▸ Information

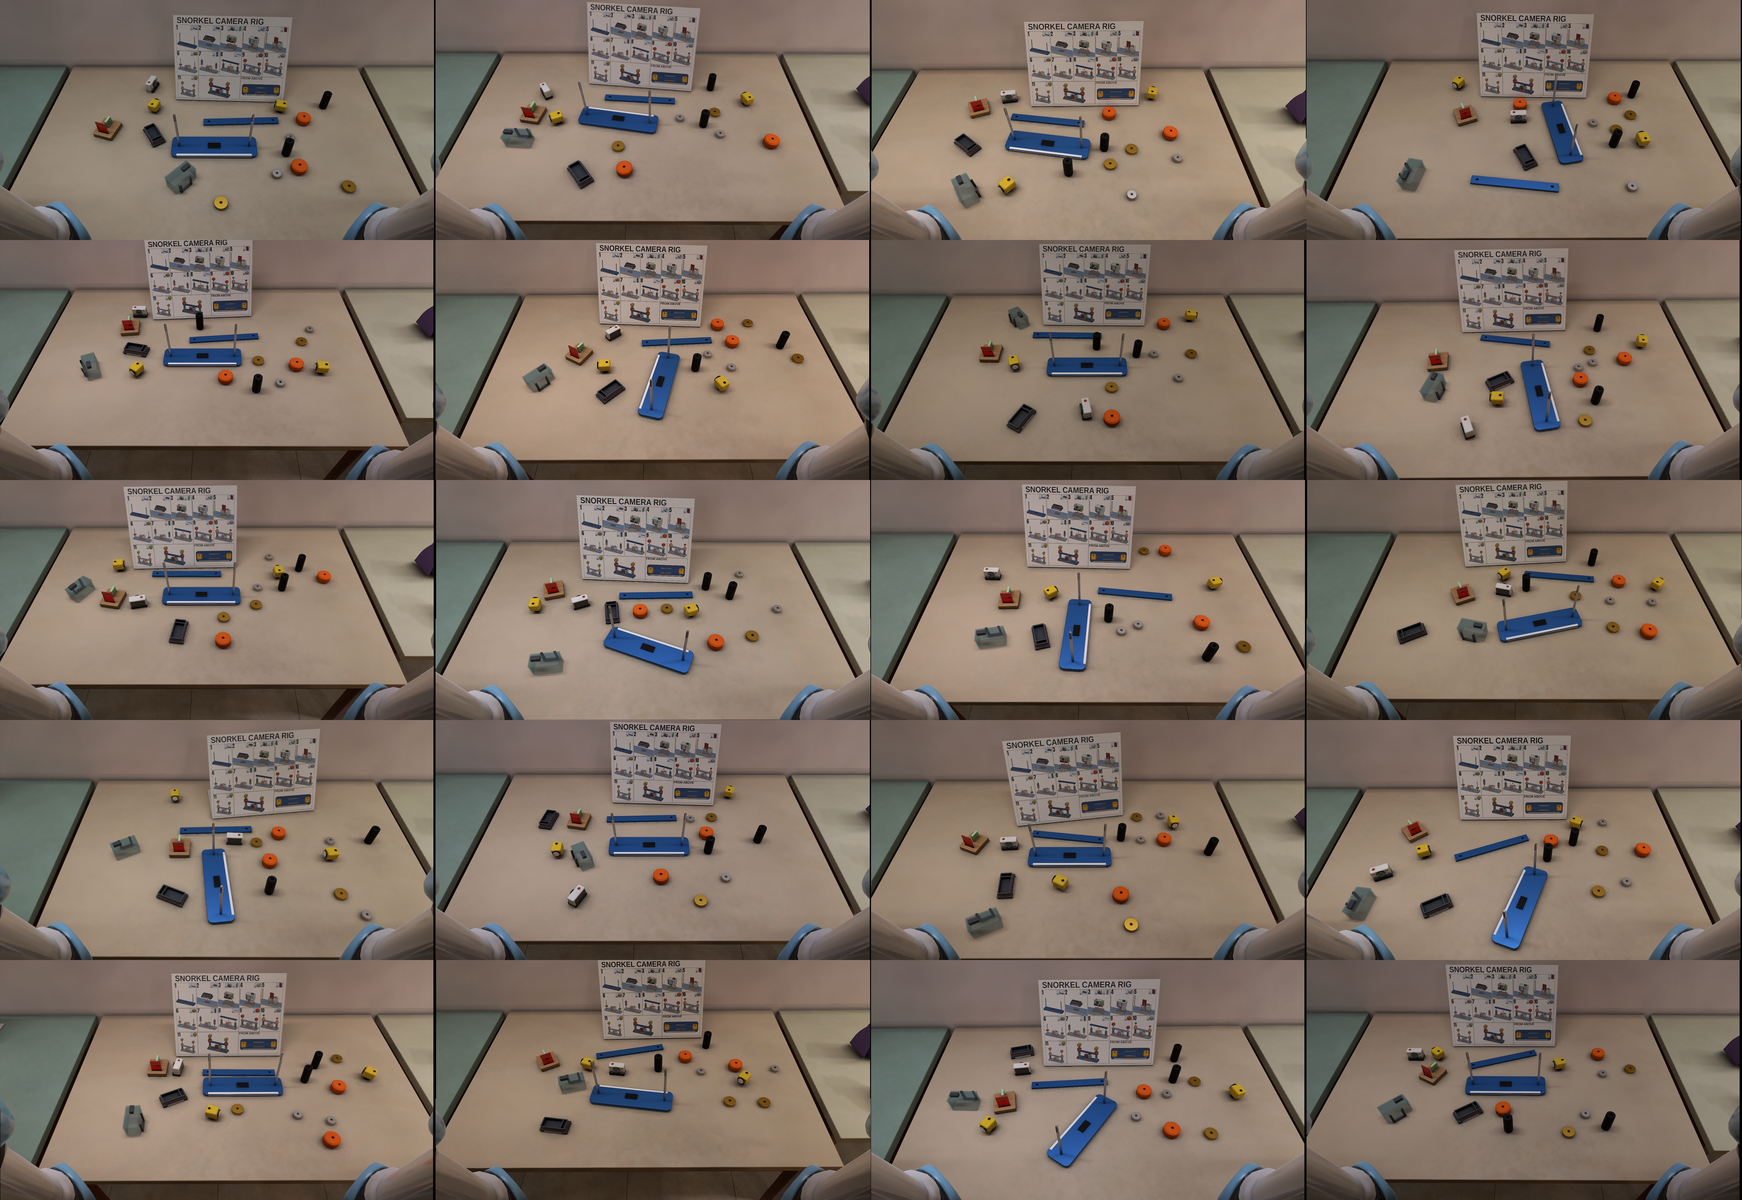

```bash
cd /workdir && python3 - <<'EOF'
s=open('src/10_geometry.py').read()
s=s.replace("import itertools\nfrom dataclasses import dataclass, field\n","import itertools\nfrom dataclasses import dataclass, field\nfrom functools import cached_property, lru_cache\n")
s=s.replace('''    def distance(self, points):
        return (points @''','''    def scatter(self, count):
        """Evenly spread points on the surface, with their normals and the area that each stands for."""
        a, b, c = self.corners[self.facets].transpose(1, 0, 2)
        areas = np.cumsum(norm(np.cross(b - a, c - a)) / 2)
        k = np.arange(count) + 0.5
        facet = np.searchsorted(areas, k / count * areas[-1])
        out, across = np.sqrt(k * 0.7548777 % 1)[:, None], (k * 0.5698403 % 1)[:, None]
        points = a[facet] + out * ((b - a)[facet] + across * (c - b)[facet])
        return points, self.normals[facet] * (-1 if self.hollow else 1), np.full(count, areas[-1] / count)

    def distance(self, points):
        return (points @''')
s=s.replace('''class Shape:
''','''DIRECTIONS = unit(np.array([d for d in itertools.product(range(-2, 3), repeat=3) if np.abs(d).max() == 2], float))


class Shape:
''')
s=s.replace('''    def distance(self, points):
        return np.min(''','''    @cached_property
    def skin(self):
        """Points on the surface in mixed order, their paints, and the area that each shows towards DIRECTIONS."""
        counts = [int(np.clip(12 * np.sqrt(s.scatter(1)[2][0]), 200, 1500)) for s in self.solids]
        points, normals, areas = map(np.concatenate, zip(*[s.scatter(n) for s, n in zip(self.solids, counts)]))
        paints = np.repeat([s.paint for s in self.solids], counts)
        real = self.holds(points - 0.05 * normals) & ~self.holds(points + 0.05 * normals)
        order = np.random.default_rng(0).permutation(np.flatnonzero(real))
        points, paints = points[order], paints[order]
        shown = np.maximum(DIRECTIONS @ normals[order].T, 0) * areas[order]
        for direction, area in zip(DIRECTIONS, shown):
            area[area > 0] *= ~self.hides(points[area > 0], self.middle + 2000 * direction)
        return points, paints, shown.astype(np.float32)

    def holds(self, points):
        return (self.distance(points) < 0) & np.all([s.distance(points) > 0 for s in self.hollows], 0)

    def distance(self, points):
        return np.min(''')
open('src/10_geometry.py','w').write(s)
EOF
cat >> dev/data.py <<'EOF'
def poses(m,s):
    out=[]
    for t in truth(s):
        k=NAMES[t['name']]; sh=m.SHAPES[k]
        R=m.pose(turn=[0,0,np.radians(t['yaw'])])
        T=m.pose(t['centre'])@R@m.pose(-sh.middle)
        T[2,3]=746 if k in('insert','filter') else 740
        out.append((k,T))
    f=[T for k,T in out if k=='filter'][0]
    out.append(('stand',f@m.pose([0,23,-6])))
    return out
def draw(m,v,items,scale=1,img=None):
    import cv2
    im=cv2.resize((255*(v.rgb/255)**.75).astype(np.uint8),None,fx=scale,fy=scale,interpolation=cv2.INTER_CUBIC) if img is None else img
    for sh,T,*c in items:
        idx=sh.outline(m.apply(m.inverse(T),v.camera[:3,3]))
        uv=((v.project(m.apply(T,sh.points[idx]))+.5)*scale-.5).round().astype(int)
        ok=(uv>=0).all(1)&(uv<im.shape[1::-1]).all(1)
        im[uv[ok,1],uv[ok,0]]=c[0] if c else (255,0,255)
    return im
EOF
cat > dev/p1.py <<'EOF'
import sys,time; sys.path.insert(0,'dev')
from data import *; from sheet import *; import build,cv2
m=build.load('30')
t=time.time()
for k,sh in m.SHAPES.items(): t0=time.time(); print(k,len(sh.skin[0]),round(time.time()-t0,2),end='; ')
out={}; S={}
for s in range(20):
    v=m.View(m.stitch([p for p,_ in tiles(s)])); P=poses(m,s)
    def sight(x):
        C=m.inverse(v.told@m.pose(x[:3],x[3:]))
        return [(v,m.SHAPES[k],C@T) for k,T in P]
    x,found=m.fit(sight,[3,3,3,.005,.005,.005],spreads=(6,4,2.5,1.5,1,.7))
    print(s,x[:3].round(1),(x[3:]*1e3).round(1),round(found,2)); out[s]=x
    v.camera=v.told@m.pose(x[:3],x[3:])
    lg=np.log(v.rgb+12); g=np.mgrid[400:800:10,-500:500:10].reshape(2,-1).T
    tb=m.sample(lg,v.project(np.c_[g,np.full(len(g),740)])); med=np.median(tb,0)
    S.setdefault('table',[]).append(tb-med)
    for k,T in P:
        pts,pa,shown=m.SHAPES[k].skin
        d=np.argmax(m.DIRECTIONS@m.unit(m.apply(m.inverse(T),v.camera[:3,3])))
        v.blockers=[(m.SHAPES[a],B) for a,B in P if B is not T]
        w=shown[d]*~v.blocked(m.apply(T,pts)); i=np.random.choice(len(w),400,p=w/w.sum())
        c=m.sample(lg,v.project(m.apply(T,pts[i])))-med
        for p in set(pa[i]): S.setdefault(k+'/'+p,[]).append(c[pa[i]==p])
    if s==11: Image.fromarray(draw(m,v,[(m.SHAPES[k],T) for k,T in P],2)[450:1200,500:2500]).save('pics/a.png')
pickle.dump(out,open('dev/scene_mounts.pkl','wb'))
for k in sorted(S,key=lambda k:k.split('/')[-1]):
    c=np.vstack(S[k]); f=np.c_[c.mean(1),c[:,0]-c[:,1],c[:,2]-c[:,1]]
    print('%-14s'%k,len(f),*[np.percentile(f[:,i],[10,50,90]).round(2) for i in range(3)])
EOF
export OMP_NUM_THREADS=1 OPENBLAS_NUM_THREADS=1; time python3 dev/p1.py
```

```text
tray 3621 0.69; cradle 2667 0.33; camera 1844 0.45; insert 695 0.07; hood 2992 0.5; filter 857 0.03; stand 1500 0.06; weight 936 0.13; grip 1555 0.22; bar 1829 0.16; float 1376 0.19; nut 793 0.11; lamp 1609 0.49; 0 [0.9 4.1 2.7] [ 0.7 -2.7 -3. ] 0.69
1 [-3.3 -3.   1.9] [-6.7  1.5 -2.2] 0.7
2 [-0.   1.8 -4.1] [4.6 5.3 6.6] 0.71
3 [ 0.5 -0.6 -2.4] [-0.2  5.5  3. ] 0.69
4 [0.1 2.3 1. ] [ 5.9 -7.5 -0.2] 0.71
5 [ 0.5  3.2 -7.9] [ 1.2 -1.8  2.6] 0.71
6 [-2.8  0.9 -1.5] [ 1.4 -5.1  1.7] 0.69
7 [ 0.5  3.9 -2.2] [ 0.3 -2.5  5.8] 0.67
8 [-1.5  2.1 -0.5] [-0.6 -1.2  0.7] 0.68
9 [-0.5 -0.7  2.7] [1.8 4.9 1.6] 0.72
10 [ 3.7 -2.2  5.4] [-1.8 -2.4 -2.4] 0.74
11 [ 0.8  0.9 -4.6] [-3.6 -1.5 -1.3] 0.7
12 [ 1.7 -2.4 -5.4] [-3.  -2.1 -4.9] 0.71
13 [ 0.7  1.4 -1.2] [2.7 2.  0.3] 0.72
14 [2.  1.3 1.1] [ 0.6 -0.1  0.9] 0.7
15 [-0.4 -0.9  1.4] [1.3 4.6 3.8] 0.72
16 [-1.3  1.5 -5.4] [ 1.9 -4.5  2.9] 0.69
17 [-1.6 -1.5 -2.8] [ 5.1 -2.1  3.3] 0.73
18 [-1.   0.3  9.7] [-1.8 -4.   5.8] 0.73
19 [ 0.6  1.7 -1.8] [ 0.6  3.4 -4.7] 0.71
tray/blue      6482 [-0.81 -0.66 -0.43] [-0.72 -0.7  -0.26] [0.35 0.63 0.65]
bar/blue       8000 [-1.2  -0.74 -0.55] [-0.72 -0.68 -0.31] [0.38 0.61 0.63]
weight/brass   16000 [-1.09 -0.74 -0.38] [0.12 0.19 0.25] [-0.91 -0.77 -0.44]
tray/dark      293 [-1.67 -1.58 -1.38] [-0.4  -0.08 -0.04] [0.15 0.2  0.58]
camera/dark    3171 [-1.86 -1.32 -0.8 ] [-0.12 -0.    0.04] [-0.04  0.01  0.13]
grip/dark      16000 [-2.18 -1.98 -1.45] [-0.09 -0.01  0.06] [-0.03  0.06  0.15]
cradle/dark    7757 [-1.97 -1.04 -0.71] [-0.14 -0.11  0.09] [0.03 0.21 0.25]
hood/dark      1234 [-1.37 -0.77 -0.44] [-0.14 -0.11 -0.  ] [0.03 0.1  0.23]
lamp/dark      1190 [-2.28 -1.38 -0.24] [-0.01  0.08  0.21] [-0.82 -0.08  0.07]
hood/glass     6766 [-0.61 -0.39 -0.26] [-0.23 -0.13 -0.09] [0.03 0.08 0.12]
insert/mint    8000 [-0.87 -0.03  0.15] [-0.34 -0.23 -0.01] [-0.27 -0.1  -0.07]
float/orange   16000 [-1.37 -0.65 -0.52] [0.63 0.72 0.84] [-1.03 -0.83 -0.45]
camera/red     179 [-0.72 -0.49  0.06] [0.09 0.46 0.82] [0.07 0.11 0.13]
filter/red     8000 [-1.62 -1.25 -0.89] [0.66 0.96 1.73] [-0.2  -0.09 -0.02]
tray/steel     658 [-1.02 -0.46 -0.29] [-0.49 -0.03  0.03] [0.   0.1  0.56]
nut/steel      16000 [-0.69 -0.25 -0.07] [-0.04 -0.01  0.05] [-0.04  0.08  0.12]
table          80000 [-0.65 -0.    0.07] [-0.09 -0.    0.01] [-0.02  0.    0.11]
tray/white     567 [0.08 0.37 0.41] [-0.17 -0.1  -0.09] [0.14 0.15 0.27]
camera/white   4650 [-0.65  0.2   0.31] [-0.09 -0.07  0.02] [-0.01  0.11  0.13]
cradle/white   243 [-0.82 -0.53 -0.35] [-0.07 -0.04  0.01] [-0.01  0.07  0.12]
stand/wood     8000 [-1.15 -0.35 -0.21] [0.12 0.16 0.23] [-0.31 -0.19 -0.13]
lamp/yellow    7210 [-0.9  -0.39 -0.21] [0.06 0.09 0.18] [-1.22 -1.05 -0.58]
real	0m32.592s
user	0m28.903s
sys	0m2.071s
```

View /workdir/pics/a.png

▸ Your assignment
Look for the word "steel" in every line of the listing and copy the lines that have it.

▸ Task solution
tray/steel     658 [-1.02 -0.46 -0.29] [-0.49 -0.03  0.03] [0.   0.1  0.56]
nut/steel      16000 [-0.69 -0.25 -0.07] [-0.04 -0.01  0.05] [-0.04  0.08  0.12]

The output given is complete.